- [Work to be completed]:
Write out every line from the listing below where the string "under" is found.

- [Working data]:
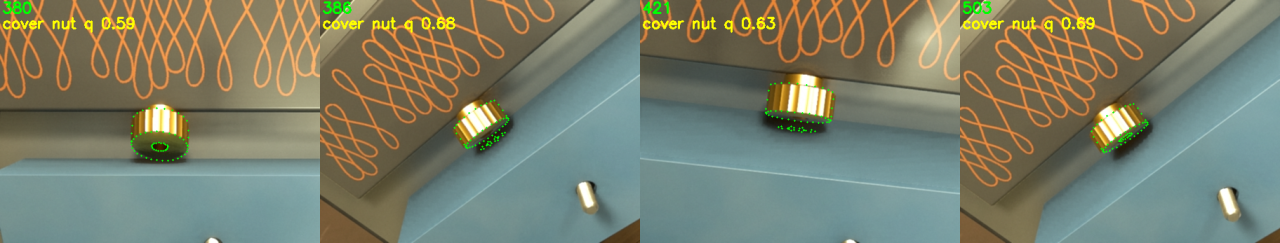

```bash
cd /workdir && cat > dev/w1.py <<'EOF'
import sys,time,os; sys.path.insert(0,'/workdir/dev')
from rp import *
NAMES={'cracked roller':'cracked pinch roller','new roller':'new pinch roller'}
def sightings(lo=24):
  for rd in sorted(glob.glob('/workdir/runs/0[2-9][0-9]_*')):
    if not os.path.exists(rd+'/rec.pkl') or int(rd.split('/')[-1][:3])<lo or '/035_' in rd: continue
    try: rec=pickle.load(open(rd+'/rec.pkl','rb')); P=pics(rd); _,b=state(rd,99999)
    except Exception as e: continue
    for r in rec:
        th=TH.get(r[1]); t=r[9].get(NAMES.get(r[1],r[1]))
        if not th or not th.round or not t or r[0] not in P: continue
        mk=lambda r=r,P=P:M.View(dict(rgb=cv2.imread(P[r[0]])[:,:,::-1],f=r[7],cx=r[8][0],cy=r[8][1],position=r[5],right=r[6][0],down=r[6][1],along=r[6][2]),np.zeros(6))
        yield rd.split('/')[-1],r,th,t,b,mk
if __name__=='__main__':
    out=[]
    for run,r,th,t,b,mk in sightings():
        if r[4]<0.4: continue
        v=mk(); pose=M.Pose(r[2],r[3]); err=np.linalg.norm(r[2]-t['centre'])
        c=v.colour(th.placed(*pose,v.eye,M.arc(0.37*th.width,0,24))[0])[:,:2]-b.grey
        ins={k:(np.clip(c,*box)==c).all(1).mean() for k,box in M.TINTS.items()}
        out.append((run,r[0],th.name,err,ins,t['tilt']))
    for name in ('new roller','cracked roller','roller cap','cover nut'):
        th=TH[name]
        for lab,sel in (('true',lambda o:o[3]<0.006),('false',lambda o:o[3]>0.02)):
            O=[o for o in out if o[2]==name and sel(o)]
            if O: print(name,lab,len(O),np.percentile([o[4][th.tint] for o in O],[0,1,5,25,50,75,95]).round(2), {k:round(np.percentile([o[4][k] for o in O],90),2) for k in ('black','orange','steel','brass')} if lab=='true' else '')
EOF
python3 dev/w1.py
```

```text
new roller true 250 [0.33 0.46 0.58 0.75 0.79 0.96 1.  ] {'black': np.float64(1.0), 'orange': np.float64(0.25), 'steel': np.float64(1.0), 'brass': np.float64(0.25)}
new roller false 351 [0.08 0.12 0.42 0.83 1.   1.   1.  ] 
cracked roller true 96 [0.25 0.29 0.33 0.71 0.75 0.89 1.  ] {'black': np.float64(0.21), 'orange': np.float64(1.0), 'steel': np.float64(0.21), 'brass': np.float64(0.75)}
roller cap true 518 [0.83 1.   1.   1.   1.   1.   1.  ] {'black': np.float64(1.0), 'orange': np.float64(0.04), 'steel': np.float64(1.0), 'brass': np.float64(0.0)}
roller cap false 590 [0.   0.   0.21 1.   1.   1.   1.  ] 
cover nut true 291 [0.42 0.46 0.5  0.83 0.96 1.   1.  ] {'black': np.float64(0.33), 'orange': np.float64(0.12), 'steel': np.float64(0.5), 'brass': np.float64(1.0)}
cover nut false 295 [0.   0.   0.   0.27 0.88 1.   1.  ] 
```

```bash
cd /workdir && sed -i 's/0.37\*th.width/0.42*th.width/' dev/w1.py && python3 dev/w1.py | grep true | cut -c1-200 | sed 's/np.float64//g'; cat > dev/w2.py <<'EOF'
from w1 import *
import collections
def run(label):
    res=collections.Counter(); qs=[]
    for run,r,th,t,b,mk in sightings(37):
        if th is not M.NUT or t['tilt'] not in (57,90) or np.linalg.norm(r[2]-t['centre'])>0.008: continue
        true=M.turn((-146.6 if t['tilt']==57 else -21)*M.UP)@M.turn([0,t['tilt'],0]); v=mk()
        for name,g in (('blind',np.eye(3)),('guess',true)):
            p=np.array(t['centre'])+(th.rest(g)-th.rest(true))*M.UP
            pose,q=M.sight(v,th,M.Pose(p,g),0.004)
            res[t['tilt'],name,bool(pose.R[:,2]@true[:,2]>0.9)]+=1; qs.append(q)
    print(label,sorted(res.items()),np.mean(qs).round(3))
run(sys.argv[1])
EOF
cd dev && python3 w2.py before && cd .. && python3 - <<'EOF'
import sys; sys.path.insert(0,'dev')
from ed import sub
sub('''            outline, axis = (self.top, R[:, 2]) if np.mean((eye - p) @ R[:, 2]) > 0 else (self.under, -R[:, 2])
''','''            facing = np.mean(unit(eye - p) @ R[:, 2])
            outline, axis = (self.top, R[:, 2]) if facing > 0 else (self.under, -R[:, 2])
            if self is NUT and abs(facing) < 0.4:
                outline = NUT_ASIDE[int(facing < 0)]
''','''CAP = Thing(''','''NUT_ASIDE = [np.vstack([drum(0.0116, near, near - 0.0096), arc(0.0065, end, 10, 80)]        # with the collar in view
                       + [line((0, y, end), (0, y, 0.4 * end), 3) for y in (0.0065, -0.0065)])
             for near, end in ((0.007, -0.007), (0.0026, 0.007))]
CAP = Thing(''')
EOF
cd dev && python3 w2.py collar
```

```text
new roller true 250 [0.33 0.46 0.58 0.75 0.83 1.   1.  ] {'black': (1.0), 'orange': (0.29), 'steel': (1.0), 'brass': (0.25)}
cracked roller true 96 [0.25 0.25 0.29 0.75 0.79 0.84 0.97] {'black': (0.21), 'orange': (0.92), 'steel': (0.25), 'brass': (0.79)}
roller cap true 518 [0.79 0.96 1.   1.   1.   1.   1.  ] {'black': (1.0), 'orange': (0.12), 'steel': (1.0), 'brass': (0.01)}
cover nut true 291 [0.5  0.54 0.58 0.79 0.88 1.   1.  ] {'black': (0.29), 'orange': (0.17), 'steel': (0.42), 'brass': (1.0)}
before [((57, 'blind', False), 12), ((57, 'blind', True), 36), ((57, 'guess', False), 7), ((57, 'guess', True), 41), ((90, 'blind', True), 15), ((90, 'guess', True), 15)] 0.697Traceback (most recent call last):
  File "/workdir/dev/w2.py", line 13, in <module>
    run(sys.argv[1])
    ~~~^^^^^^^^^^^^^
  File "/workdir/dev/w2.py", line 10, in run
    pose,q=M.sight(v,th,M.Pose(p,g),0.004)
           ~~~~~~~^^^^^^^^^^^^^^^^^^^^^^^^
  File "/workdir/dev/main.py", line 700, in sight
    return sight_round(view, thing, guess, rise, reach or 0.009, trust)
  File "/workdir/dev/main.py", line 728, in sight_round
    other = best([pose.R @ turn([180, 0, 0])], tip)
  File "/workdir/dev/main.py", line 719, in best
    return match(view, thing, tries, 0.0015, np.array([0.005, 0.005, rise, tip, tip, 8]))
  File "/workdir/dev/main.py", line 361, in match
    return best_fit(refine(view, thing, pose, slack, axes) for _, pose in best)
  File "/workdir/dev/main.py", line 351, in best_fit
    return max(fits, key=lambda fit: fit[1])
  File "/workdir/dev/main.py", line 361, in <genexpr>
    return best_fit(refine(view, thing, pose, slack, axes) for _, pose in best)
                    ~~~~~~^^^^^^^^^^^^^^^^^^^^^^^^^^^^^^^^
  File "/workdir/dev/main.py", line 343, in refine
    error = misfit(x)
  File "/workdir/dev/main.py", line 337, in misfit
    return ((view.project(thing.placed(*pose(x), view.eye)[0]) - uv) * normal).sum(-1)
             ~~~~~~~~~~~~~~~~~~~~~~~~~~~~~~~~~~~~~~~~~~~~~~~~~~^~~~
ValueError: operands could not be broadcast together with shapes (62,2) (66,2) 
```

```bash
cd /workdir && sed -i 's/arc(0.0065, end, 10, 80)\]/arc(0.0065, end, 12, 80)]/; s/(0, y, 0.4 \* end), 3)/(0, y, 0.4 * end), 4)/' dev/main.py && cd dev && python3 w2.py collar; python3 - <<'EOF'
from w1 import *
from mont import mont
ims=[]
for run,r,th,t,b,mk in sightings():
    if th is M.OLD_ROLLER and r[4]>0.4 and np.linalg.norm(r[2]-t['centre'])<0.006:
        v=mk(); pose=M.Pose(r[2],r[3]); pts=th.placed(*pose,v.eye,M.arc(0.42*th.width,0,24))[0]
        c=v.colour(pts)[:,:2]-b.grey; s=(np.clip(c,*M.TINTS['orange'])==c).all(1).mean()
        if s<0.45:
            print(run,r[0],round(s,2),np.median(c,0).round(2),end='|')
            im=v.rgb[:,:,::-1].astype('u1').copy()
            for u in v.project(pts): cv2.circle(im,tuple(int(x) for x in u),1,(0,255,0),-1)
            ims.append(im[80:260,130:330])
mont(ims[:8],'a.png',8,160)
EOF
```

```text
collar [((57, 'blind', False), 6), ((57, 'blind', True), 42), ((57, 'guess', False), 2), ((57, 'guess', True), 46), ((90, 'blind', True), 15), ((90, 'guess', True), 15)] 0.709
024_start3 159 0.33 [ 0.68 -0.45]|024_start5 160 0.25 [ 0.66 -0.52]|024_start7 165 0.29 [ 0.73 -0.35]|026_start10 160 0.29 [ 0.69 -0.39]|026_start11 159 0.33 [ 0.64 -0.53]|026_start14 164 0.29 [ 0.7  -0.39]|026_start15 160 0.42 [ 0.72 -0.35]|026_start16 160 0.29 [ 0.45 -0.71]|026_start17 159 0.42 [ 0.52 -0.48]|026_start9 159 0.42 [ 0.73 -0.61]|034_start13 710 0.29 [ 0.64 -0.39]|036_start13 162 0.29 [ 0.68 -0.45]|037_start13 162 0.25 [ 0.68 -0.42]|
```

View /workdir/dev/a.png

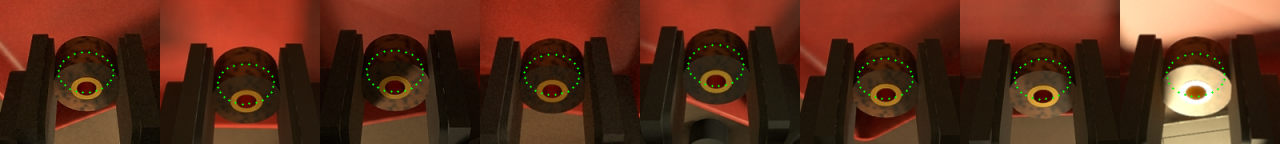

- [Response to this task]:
sub('''            outline, axis = (self.top, R[:, 2]) if np.mean((eye - p) @ R[:, 2]) > 0 else (self.under, -R[:, 2])
            outline, axis = (self.top, R[:, 2]) if facing > 0 else (self.under, -R[:, 2])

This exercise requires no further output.